Goodell was in town to speak at the Commonwealth Club in San Francisco. The topic: his instant best-seller called "The Heat Will Kill You First: Life and Death on a Scorched Earth."

The Sunnyvale native who now lives in Texas has written about climate change for decades. But this time, the reaction to his book was different. It was released mid-July and has been on the New York Times Bestselling list for weeks. As for why it's gotten that response, Goodell believes it may have to do with so many individuals feeling the heat.

"I think people this summer are starting to feel, 'Wait this is happening and I'm at risk'. I had one woman I was talking to who told me her daughter came up to her and said 'Mommy, why is the sky broken?" noted Goodell.

Unlike hurricanes, rising temperatures are an invisible danger that can put a dangerous strain on the human body. The most vulnerable are older Americans, pregnant women, the young, and those with chronic medical conditions.

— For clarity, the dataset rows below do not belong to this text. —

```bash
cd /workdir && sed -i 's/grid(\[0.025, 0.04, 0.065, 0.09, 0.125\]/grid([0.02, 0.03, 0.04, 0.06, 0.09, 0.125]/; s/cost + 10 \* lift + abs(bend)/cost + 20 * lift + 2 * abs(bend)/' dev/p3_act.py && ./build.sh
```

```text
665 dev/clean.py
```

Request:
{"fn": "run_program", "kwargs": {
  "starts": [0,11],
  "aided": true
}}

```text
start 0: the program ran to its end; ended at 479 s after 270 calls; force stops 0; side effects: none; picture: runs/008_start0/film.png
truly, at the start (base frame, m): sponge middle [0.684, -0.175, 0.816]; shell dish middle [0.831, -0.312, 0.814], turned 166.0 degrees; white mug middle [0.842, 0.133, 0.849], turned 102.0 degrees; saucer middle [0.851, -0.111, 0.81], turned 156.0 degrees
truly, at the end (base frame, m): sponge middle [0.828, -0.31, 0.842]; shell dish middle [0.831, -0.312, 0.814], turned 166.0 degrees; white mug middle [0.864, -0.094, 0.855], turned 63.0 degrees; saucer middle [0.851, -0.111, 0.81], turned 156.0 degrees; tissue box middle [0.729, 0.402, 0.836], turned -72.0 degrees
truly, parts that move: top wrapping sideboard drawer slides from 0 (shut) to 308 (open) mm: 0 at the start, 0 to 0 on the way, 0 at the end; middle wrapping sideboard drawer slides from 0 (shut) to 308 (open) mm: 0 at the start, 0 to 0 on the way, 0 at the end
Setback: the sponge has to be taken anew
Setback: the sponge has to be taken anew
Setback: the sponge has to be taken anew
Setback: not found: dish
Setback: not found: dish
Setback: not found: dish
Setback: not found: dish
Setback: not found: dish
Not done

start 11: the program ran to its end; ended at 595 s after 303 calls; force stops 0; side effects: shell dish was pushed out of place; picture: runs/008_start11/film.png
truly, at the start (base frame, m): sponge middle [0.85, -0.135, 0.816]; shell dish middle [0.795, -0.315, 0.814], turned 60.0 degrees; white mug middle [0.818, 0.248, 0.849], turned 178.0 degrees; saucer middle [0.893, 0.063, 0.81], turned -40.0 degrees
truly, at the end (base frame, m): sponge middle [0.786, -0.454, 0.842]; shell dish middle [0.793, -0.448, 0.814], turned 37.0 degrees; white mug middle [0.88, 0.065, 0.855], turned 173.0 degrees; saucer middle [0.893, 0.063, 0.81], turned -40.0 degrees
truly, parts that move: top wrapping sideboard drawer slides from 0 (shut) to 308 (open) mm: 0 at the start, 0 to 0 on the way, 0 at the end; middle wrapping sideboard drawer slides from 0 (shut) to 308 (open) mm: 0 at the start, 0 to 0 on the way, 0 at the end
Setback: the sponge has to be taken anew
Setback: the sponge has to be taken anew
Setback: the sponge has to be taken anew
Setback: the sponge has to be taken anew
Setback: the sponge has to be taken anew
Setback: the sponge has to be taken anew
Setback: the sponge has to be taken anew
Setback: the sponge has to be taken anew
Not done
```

Extreme heat from climate change can affect all of us, says climate journalist 08:04

"A lot of people who die from the heat die first from a cardiac arrest that is what kind of does them in because their heart is working so hard to cool them off," said Goodell. 

The documented science is clear: average temperatures are rising around the world.

California's average summer temperature is now 3 degrees hotter than it was a little more than a century ago, and half of that increase occurred in the early 1970s.

And while the climate may be changing, our bodies have not adapted to handling extreme heat.

"If your temperature inside gets up around 103 degrees, 104 degrees, the actual membranes of your cellular structures begin to melt. The proteins that control the functions of those cells begin to unfold; your body starts hemorrhaging inside. You literally melt from the inside," said Goodell.

Despite the worrisome implications of a new climate, Goodell remains hopeful.

"I feel very optimistic about where, what we can do if we put attention, if we put our minds to it if we really fight for it. And I think one of the reasons I feel that way is because I grew up in Silicon Valley. I grew up in a place where innovation mattered," explained Goodell.

He cautions, that while there is a lot, we can do to adapt we must adapt soon and without hesitation.

"We are building a new different world and it's up to us what that world is going to look like," he said.